HIV infected people continue to have elevated risk of NHL, even this risk varies substantially by subtype. The primary cause is due to immunodeficiency, this is why oncogenic viral infections like EBV are more associated. The most common AIDS related NHL are DLBCL, BL, PCNSL, PBL, and PEL. From these, DLBCL is the most severe and common type, while PBL and PEL are rare. Various B-cell biomarkers and cytokines were elevated in pre-NHL and NHL in HIV-positive individuals. The pathogenesis is associated with chromosomal abnormalities that deregulate the expression of various oncogenes by viral particles and cytokines in different ways. However, the role of these viral particles and cytokines on pathogenesis is not clearly stated, so further study should be conducted to know the specific role of those viral particles and cytokines.
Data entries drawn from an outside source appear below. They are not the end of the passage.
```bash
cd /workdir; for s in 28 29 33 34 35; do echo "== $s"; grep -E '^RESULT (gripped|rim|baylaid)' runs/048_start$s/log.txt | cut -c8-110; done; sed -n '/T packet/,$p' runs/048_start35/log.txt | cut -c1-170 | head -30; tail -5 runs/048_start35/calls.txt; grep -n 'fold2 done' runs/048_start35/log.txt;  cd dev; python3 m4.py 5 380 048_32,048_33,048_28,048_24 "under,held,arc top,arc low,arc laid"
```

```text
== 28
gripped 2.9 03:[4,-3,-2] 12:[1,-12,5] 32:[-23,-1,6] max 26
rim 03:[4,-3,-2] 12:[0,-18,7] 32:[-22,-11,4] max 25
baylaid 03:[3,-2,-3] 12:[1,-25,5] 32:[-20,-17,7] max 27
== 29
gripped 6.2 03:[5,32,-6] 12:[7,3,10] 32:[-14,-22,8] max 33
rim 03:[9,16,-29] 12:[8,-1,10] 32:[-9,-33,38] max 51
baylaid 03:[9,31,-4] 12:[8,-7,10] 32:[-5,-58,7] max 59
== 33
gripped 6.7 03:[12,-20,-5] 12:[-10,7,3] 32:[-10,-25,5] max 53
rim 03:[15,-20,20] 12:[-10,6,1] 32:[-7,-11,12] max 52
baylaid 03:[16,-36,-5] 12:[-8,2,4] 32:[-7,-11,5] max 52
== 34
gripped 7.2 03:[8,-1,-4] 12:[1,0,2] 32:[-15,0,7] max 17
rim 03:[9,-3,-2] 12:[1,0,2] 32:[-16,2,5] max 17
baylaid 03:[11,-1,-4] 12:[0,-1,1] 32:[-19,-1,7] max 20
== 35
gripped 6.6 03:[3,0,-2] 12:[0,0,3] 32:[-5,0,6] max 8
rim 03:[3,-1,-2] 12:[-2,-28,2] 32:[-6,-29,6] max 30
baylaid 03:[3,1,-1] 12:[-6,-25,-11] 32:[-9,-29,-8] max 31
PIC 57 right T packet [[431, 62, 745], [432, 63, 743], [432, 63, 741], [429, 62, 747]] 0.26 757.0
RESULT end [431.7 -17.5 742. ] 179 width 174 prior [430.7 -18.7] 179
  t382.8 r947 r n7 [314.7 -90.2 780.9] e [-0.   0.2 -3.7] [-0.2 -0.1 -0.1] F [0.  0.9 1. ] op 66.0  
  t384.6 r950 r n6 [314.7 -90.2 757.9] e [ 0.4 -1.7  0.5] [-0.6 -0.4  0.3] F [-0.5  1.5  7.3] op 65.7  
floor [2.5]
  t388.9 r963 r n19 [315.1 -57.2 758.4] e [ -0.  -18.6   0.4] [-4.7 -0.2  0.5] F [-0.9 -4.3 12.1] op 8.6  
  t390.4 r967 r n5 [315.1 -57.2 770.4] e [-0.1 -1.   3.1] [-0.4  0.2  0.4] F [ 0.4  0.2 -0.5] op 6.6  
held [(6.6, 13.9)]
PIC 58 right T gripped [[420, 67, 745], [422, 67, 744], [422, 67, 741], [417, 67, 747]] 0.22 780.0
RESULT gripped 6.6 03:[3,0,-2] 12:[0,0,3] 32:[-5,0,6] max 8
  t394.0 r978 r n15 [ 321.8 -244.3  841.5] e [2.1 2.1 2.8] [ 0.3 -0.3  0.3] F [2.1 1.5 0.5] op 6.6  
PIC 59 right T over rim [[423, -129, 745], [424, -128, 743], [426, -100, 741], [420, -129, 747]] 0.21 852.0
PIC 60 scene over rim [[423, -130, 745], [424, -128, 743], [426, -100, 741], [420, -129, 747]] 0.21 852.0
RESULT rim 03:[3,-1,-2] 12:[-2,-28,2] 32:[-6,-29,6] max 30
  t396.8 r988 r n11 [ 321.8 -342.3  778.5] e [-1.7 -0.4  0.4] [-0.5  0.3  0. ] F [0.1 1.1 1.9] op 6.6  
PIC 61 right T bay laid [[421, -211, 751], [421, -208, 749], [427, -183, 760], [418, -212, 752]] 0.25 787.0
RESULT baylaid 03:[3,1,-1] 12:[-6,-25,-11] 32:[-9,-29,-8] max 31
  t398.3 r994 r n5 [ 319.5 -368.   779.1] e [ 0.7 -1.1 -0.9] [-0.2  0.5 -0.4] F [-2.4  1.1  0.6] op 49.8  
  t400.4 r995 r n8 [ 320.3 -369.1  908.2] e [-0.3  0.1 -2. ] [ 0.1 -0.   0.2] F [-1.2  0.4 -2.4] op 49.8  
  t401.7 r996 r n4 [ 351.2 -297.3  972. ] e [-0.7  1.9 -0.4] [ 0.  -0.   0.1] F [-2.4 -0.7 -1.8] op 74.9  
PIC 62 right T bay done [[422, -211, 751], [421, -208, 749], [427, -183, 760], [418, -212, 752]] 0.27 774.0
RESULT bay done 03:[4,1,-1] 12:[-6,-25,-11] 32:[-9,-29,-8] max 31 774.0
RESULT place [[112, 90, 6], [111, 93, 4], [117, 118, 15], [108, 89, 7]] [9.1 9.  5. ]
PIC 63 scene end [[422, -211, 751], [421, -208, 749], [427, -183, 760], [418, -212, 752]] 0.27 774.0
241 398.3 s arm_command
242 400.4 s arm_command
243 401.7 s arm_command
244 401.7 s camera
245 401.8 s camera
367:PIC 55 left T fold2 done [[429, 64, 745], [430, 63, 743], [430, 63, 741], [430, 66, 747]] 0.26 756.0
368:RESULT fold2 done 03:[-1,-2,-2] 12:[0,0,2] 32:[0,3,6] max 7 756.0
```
Because NHL are worse in HIV positive patients, special concerns like early screening, diagnosis, and treatment should be taken to prevent further complications.

Abbreviations

ABC, Activated B Cell; AICDA, Activation-Induced Cytidine Deaminase; AIDS, Acquired Immunodeficiency Syndrome; BCL, B Cell Lymphoma; CD, Cluster of Differentiation; CNS, Central Nervous System; CSR, Class-Switch Recombination; DLBCL, Diffuse Large B-Cell Lymphoma; DNA, Deoxyribonucleic Acid; EBV, Epstein-Barr Virus; GCB, Germinal Center B Cell; Gp120, Glycoprotein 120; HAART, Highly Active Anti-Retroviral Therapy; HHV-8, Human Herpes Virus-8; HIV, Human Immunodeficiency Virus; HL, Hodgkin Lymphoma; Ig, Immunoglobulin; LMP, Latent Membrane Protein; NHL Non Hodgkin Lymphoma; Nef, Negative Regulatory Factor, PBL Plasmablastic Lymphoma; PCNSL, Primary Central Nervous System Lymphoma; SHM, Somatic Hypermutation.

Disclosure

The authors report no conflicts of interest in this work.